Professor Michael Gerrard laid out the pluses and minuses. On the plus side:  burning natural gas yields about one-half the amount of carbon dioxide as burning coal for the same amount of energy. This has been demonstrated by the 9% drop in United States CO2 emissions in the 5 years from 2007 to 2011.  Confirming Professor Gerard's statistics is a recent report by the Center for Climate Energy Solutions, Leveraging Natural Gas to Reduce Greenhouse Gas Emissions. On the minus side:  natural gas is composed in substantial part of methane, a much more potent greenhouse gas than carbon dioxide, and methane leakage occurs in the production, processing and distribution of natural gas; the low price of natural gas depresses the market for nuclear, solar, wind and other greenhouse-gas-free energy sources; and natural gas greenhouse gas emissions, while better than coal, are still greenhouse gas emissions. 

Theoretically, one could assess scientifically this fracking algebra. But, as might be imagined, the future of fracking is not likely to be determined based on a balancing of pluses and minuses.

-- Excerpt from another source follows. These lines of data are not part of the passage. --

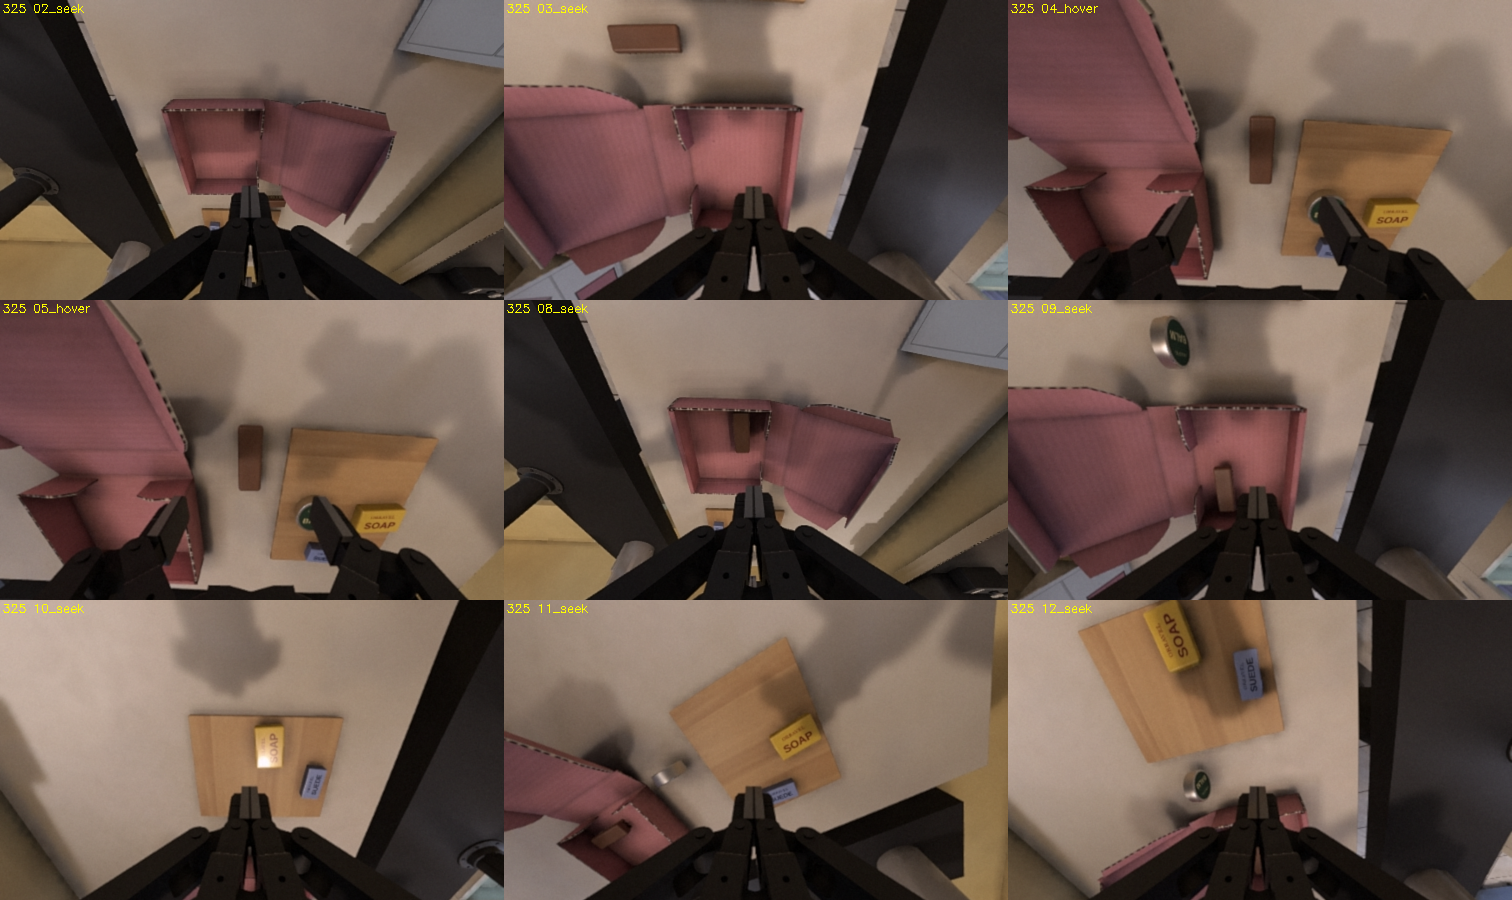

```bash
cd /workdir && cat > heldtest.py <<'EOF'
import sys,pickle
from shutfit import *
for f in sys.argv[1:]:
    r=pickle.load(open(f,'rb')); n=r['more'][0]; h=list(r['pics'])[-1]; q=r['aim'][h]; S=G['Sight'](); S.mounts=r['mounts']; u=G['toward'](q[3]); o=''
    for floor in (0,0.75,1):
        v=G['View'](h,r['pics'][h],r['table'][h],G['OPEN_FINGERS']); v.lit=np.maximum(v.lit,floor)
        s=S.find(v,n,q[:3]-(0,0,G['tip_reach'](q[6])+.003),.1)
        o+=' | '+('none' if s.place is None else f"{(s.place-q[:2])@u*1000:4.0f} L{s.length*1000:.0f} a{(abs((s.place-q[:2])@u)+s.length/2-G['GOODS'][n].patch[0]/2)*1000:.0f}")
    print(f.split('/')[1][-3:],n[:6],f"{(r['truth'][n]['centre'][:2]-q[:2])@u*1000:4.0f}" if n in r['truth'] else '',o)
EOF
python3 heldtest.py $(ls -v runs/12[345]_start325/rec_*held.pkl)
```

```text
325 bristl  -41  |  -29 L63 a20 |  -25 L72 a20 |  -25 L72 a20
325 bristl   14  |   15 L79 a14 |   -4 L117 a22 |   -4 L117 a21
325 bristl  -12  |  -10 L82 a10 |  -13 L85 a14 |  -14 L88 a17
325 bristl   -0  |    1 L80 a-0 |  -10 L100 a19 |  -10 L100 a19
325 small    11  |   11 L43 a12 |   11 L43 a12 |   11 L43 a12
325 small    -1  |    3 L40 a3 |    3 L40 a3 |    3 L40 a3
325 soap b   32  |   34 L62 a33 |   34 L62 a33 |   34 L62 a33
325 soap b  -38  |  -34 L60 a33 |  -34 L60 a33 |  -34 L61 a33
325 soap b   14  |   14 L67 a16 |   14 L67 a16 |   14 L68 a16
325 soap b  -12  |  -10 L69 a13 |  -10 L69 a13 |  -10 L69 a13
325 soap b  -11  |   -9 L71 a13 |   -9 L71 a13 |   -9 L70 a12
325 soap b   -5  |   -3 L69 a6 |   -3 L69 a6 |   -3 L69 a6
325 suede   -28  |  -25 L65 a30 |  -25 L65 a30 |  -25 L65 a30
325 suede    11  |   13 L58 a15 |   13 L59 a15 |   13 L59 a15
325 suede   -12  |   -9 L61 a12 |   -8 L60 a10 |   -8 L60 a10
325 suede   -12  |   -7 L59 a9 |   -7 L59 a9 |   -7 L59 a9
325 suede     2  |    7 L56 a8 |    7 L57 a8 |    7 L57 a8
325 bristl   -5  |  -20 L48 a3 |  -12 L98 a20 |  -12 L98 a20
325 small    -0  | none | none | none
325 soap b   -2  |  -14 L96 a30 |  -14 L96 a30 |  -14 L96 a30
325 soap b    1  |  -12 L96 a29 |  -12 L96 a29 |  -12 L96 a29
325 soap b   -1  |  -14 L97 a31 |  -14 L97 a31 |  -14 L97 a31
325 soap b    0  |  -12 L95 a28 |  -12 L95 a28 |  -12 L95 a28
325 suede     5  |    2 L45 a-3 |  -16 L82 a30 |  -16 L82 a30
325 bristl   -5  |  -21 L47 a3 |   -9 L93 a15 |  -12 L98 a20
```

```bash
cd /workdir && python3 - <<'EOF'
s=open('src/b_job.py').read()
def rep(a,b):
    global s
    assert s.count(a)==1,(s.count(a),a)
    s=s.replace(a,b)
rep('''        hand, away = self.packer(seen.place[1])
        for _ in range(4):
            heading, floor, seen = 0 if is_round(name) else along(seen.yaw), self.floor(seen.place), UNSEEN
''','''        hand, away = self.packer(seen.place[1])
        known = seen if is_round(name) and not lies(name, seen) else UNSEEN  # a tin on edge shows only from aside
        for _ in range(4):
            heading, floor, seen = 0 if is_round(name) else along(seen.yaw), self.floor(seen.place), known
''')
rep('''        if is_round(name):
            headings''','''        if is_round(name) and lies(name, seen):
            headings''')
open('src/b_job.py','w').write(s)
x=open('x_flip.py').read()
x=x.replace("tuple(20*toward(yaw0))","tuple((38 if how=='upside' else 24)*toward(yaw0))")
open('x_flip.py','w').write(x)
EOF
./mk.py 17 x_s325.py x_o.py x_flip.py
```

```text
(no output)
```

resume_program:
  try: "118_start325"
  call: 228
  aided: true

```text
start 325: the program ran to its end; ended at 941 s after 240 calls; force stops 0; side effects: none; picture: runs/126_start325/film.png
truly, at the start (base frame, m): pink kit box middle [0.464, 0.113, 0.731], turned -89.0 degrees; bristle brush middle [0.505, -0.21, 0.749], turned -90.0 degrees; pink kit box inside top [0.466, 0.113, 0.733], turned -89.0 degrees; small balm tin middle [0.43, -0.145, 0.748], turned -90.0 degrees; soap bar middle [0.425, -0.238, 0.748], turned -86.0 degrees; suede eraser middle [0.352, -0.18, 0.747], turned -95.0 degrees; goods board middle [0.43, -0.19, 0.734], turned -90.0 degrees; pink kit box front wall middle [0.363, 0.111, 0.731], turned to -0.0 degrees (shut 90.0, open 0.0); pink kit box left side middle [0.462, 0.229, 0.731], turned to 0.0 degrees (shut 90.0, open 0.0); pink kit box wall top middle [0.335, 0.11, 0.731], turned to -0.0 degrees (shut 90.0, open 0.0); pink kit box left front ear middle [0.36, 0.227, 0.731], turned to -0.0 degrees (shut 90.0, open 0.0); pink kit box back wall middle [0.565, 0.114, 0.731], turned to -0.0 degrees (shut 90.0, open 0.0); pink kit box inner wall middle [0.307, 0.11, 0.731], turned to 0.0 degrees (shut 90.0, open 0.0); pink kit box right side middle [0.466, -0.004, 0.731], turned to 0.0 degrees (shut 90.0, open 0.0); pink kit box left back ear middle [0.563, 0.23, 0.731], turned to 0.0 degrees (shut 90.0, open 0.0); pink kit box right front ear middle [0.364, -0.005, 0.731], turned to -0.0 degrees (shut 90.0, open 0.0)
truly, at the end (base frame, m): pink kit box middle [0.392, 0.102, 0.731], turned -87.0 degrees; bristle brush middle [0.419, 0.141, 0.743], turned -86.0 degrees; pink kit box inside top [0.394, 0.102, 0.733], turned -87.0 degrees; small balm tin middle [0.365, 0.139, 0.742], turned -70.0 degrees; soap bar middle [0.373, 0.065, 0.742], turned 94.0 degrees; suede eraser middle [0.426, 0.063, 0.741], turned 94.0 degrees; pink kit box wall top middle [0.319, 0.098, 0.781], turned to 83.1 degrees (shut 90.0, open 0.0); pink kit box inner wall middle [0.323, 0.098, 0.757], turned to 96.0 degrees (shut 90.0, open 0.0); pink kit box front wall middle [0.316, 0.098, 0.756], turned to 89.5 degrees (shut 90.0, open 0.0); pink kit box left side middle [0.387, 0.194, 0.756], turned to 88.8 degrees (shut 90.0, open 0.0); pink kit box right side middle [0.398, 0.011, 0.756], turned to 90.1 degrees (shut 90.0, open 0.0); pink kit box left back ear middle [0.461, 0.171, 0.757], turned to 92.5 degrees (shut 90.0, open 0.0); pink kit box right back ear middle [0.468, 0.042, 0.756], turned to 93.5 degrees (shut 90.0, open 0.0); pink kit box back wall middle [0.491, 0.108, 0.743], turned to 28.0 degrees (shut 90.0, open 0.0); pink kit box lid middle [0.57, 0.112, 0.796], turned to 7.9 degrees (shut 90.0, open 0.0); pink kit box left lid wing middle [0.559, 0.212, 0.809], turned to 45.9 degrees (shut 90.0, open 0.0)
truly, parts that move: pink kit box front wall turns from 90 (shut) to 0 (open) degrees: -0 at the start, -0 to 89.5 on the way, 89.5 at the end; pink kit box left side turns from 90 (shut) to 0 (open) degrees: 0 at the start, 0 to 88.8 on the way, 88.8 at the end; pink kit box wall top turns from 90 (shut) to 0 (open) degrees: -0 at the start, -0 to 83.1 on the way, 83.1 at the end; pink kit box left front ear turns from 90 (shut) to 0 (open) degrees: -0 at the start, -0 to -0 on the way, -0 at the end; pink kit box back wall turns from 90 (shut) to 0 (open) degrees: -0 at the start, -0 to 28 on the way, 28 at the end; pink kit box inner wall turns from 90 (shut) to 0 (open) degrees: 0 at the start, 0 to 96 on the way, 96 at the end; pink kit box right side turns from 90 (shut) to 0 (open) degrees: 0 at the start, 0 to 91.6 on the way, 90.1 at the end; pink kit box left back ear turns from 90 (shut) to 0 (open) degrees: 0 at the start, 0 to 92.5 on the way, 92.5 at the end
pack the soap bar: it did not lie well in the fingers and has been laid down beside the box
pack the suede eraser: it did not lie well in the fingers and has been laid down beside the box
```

Politics will be central and for the moment those politics are distinctly local.  Fracking's future in many places hinges on the ability of local zoning authorities to zone fracking out of the local community.  On Tuesday, the New York Court of Appeals was asked to join this fray, when fracking supporters filed a petition for review.  In the case, In re Norse Energy, a panel of the Appellate Division considered a local zoning ordinance that banned "all activities related to the exploration for, and the production or storage of, natural gas and petroleum." Petitioner Norse Energy argued the ordinance was preempted by the express terms of ECL 23-0303 of New York's Oil, Gas and Solution Mining Law, which provides that "[t]he provisions of this article shall supersede all local laws or ordinances relating to the regulation of the oil, gas and solution mining industries; but shall not supersede local government jurisdiction over local roads or the rights of local governments under the real property tax law."  The panel concluded that this language was meant to address the details of mining, but did not reach the traditional power of a community over land use.  Accordingly, there was no express preemption.  The court further found that there was no implied preemption either.

In our view, reasonable minds could differ.  But also in our view, the Appellate Division decision does not matter yet; it would have been appealed by whichever side lost. 

The Court of Appeals, if it takes the case, will have to engage in statutory construction.  We cannot read the tea leaves there.  We hope, however, that the Court keeps the future in mind.   More than 170 municipalities in New York have enacted some sort of limitation on fracking within their borders.  The Oil, Gas and Solution Mining Law forbids activities that lead to "waste," defined to include:   "The locating, spacing, drilling, equipping, operating, or producing  of  any  oil  or  gas well or wells in a manner which causes or tends to  cause reduction in the quantity of oil  or  gas  ultimately  recoverable from  a  pool  under  prudent  and proper operations, or which causes or  tends to cause unnecessary or excessive surface loss or  destruction  of oil or gas."   A patchwork of municipalities with zoning ordinances barring fracking, will be physically juxtaposed with a patchwork of municipalities permitting fracking.  After some time, proponents undoubtedly will have the technical data to support the conclusion that "waste" is occurring and with those facts will return to seek enforcement of a statute forbidding regulation of the "locating ... of any oil or gas well" that causes "reduction in the quantity of oil or gas ultimately recoverable."  The Court should consider how its decision now will affect that future situation  (unless, of course, New York's legislature acts first).